Fitness coach Chinmoy Roy believes in a mixed bag of exercises to keep fit
Fitness coach Chinmoy Roy believes in mixing and matching exercises and enjoying them
Strength and conditioning fitness coach Chinmoy Roy, who was an assistant trainer with Greg Chappell in the Indian cricket fitness camp in 2005, believes that getting back to the closed confines of the gyms has a definite impact on the mindset of the people who have formed a habit of outdoor exercise during the prolonged pandemic period. With more people exercising in the proximity and high chances of transmission by touch, even a gym addict has refrained from hitting the gym. “Out in the open, though the spectrum of choices is limited, sheer safety factor has ushered in a paradigm shift in the way fitness is perceived. Even those obsessed with weight training, have turned into runners,” tells Roy.
To further stress the enormity of the pandemic’s impact Roy points out that about 30 to 50 fitness centres, both big and small, in and around Kolkata have shut down. And online training classes, feels Roy, can never deliver the same quality as offline training. Hence, post-pandemic, the gyms too have witnessed a marked change when it comes to maintaining hygiene to attract their members back.
Roy's own fitness centre, Kronos on Sarat Bose had also undergone a sea of change in terms of not only maintaining social distance and hygiene, but also the fitness programmes offered. "After lockdown when we resumed workout sessions, I incorporated a lot of bodyweight training and breathing exercises apart from strength training and conditioning and cardiovascular exercises to minimise the use of gym equipment.
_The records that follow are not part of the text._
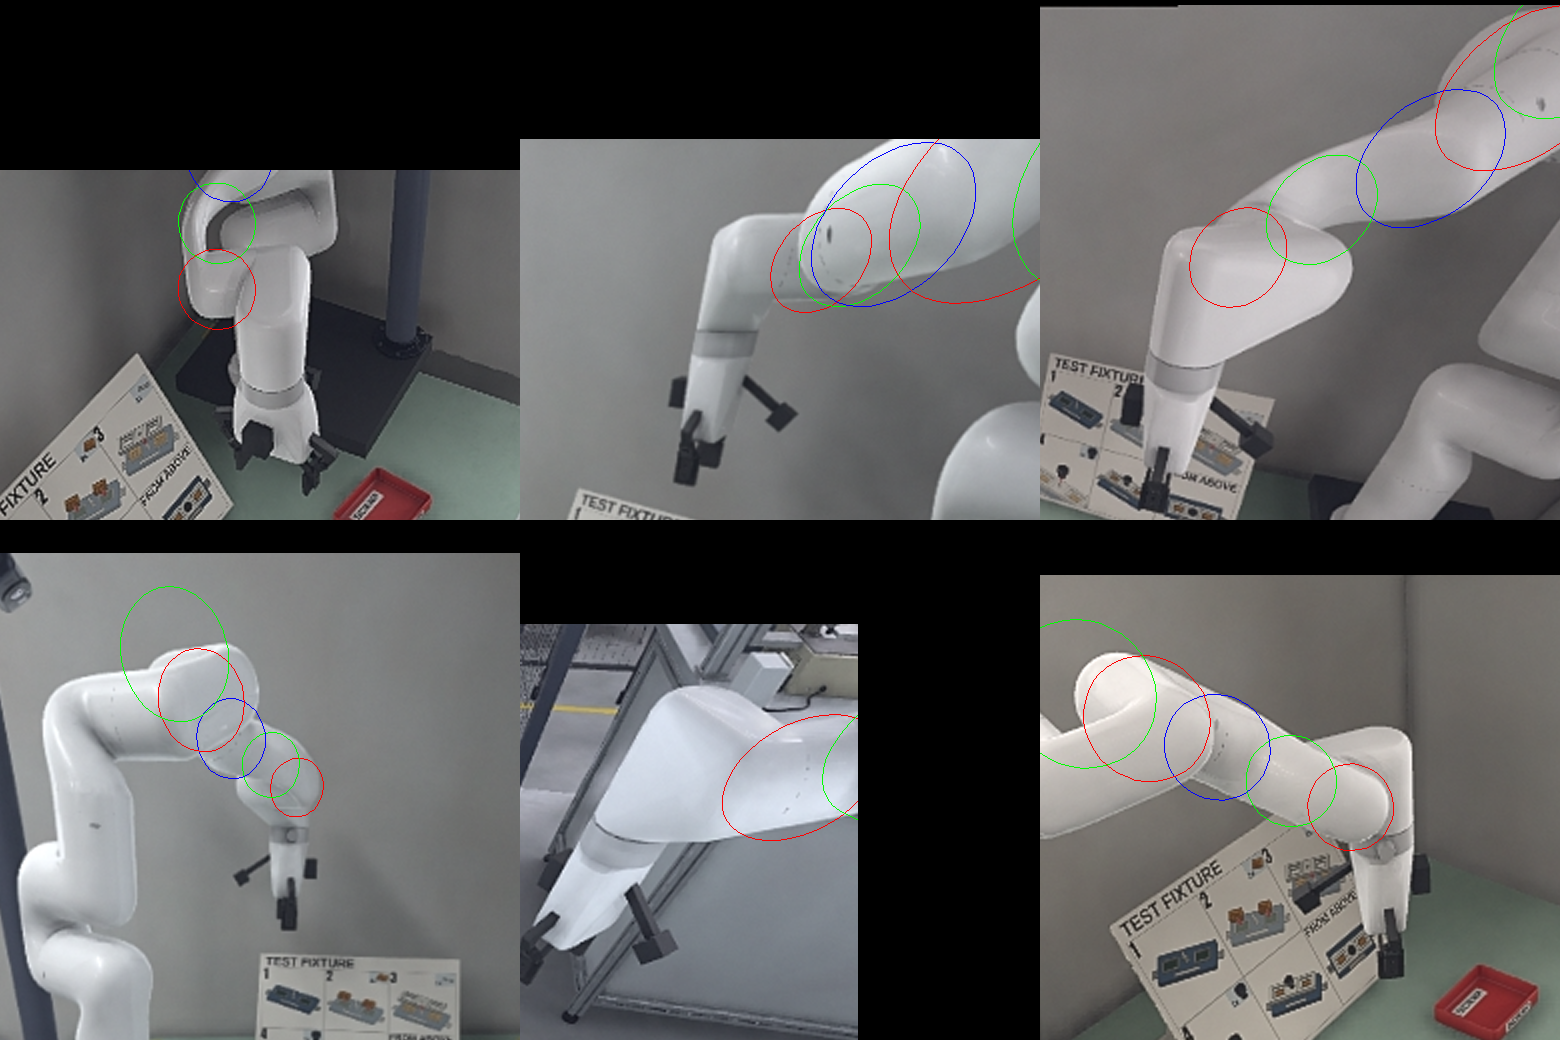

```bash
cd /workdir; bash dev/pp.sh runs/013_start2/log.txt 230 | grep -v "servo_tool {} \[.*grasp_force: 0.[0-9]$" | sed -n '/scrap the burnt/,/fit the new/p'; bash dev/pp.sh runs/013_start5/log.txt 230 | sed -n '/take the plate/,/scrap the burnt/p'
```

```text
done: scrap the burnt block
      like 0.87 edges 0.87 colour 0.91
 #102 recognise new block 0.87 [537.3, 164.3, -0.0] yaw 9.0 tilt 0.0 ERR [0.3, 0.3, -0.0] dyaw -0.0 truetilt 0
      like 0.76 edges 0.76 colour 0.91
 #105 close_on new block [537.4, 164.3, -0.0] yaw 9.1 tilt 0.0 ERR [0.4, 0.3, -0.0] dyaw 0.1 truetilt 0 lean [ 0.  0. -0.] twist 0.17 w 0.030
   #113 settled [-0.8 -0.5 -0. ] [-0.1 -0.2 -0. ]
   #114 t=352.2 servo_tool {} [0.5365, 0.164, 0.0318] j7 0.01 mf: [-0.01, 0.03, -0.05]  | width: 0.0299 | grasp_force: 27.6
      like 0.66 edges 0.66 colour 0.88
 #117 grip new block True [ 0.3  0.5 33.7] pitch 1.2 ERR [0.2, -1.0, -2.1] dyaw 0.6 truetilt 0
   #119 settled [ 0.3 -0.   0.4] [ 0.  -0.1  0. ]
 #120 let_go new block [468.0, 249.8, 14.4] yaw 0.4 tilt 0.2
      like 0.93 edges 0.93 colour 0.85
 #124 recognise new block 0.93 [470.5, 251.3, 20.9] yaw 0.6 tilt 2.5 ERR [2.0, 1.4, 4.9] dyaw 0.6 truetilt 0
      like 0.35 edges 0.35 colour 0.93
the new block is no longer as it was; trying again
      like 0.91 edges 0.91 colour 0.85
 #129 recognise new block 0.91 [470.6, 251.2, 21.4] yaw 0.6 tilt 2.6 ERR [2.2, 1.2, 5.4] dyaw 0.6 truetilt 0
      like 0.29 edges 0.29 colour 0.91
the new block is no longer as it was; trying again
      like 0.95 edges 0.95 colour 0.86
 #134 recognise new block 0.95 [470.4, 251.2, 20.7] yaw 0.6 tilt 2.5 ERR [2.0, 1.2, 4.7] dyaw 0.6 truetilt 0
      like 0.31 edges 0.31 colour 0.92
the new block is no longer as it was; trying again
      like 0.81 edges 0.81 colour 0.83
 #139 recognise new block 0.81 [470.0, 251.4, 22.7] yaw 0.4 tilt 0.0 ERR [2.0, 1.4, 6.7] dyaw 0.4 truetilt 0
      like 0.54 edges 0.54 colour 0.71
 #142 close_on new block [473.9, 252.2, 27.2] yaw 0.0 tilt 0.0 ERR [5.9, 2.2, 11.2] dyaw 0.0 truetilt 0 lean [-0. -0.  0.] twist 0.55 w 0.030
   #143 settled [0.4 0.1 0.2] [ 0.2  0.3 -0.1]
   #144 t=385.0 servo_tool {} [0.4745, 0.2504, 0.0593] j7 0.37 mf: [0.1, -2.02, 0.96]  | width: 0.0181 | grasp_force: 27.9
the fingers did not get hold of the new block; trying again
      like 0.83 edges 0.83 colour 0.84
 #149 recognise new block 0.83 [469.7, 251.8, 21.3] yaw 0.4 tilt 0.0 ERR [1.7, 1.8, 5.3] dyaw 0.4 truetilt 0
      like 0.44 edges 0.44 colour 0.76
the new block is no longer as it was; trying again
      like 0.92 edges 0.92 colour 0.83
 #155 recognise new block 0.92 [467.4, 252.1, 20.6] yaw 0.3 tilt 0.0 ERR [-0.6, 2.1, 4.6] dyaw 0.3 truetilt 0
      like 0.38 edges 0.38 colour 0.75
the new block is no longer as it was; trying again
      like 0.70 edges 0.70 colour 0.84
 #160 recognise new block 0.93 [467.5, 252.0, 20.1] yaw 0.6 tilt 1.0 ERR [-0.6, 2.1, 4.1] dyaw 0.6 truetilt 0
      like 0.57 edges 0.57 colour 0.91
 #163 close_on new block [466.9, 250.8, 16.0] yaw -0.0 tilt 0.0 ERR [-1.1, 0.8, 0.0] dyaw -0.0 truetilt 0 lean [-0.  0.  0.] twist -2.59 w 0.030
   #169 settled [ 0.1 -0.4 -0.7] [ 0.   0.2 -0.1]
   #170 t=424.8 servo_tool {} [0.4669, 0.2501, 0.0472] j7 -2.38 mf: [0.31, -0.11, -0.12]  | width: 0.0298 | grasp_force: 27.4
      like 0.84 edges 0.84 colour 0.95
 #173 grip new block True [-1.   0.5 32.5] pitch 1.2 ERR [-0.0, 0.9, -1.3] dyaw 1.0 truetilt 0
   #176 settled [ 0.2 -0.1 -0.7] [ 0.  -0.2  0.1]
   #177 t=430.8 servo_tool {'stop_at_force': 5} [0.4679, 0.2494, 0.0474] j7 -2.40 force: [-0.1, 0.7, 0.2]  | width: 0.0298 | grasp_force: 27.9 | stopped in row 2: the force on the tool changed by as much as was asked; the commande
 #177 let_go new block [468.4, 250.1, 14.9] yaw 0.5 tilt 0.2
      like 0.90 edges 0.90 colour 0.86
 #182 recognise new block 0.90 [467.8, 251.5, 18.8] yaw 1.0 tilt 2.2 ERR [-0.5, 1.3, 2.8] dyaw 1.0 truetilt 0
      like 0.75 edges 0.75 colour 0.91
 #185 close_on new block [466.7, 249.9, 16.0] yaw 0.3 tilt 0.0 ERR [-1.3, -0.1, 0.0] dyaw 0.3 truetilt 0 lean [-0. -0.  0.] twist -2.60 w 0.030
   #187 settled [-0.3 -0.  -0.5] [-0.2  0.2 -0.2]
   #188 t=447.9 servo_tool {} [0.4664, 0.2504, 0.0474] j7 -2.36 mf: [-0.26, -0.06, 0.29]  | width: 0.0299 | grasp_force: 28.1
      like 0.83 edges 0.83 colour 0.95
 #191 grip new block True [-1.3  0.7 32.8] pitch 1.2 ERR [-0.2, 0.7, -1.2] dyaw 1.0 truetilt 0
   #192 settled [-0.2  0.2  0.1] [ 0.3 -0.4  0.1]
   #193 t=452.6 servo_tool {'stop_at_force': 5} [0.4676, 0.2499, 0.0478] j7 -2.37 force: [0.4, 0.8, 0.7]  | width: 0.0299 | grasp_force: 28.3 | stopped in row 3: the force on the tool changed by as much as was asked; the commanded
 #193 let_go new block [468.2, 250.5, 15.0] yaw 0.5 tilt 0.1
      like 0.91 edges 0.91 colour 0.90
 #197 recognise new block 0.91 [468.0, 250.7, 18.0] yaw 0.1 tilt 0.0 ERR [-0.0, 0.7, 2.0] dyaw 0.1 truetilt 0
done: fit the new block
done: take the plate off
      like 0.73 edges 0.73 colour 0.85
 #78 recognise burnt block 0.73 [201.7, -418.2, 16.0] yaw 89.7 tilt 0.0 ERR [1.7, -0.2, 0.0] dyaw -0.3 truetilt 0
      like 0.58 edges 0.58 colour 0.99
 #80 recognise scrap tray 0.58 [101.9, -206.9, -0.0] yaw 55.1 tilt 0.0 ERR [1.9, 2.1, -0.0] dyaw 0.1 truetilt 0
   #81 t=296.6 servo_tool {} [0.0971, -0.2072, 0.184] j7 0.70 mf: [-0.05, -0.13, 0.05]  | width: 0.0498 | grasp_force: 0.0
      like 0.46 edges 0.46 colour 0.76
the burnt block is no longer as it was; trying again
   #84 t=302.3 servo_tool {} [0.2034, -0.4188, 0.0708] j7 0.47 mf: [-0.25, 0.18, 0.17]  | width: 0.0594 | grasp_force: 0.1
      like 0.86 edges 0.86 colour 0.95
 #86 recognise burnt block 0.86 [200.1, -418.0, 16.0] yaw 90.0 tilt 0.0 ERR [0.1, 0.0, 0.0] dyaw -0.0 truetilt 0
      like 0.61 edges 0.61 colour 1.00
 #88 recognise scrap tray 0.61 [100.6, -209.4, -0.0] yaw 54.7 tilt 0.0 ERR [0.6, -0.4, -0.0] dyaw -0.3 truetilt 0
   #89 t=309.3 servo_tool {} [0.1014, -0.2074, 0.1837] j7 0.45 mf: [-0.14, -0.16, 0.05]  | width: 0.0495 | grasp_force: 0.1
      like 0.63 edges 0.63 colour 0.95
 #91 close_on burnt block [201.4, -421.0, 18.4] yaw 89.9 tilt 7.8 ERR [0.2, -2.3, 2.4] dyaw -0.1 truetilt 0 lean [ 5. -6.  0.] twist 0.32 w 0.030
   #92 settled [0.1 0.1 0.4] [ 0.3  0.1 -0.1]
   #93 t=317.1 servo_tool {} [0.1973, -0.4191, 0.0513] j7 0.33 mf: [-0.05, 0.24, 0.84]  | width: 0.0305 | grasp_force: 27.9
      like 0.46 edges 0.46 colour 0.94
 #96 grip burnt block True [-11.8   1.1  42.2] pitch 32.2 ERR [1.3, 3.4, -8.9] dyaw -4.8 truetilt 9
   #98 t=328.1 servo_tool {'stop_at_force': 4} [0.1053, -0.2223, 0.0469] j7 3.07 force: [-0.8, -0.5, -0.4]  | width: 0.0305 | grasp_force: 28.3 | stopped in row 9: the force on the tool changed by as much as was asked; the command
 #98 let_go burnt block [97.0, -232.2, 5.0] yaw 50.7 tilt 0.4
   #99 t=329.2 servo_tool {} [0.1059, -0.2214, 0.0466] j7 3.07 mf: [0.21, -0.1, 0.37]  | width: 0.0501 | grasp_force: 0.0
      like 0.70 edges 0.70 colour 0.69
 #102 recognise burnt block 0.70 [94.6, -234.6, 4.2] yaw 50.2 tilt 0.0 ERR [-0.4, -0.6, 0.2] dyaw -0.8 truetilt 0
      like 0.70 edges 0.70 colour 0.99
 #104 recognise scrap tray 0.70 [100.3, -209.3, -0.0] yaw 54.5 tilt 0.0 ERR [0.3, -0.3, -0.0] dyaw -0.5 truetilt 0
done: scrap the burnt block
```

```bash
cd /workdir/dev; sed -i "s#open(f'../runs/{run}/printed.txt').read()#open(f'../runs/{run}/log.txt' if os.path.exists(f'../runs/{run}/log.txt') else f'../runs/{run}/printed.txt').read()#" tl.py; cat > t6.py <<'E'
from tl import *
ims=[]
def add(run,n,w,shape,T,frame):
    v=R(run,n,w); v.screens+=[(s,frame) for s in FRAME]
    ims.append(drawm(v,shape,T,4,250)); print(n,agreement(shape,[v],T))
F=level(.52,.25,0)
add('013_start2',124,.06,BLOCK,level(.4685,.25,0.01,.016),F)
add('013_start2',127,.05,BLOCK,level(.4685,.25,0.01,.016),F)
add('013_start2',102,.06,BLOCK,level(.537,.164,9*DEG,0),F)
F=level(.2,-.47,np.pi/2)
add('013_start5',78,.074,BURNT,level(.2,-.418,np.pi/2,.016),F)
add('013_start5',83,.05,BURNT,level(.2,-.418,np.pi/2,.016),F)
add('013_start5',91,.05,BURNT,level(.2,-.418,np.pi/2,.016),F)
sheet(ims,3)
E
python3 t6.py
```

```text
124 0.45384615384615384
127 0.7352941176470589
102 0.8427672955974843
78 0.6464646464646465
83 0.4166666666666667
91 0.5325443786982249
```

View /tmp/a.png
We also held simultaneous online sessions for those who were still not sure of returning to the gym, but with time, digital classes have gone down in numbers since nothing really can replicate physical classes," he tells.
A vast majority of fitness aspirants, according to Roy, are not rightly geared to train on their own. When it comes to staying fit, Roy thinks, thanks to social media, people are more obsessed with looking good than feeling good from within and they either starve themselves to shed those kilos or gorge on proteins to achieve that muscular and toned look.
“Both of these don't do any good to the body's system of functioning. This mindless overdrive brings about a rush of a stress hormone called cortisol and at times adrenaline that arouses the fight and flight system, making us anxious, impatient, jittery and thereby weakening our immune system. Therefore, choose exercises that trigger pleasure and boost our immunity. A blend of outdoor running and strength training in the gym and some outdoor games definitely help in the long run,” tells Roy.
Roy also tells us that prehab exercises are extremely effective to avoid injury, decreasing pain or preparing for surgery. “For example, before a knee surgery doctors advise knee strengthening exercises to the patients to ensure that there are more muscle fibres left post-surgery,” he explains.
We ask Roy whether a 40-minute walk or run is good for our overall health to which he says a big no. “It does no good. It's a fact that both running and walking are the easiest forms of exercise. Walking needs no technique. But running does. Long continuous activity brings about overuse injury. By putting the knee and ankle joints under impact force at a stretch for 40 minutes every day, we trigger arthritic changes in the knee joints or ankle pain,” he informs.
The best way to achieve results entails reducing the duration from 40 minutes to 20-25 minutes and creating intervals. “Walk briskly for two minutes and reduce the pace for the next one minute. Walk or run three days and do strength training, yoga, cycling or swimming on the other three days of the week,” advises Roy.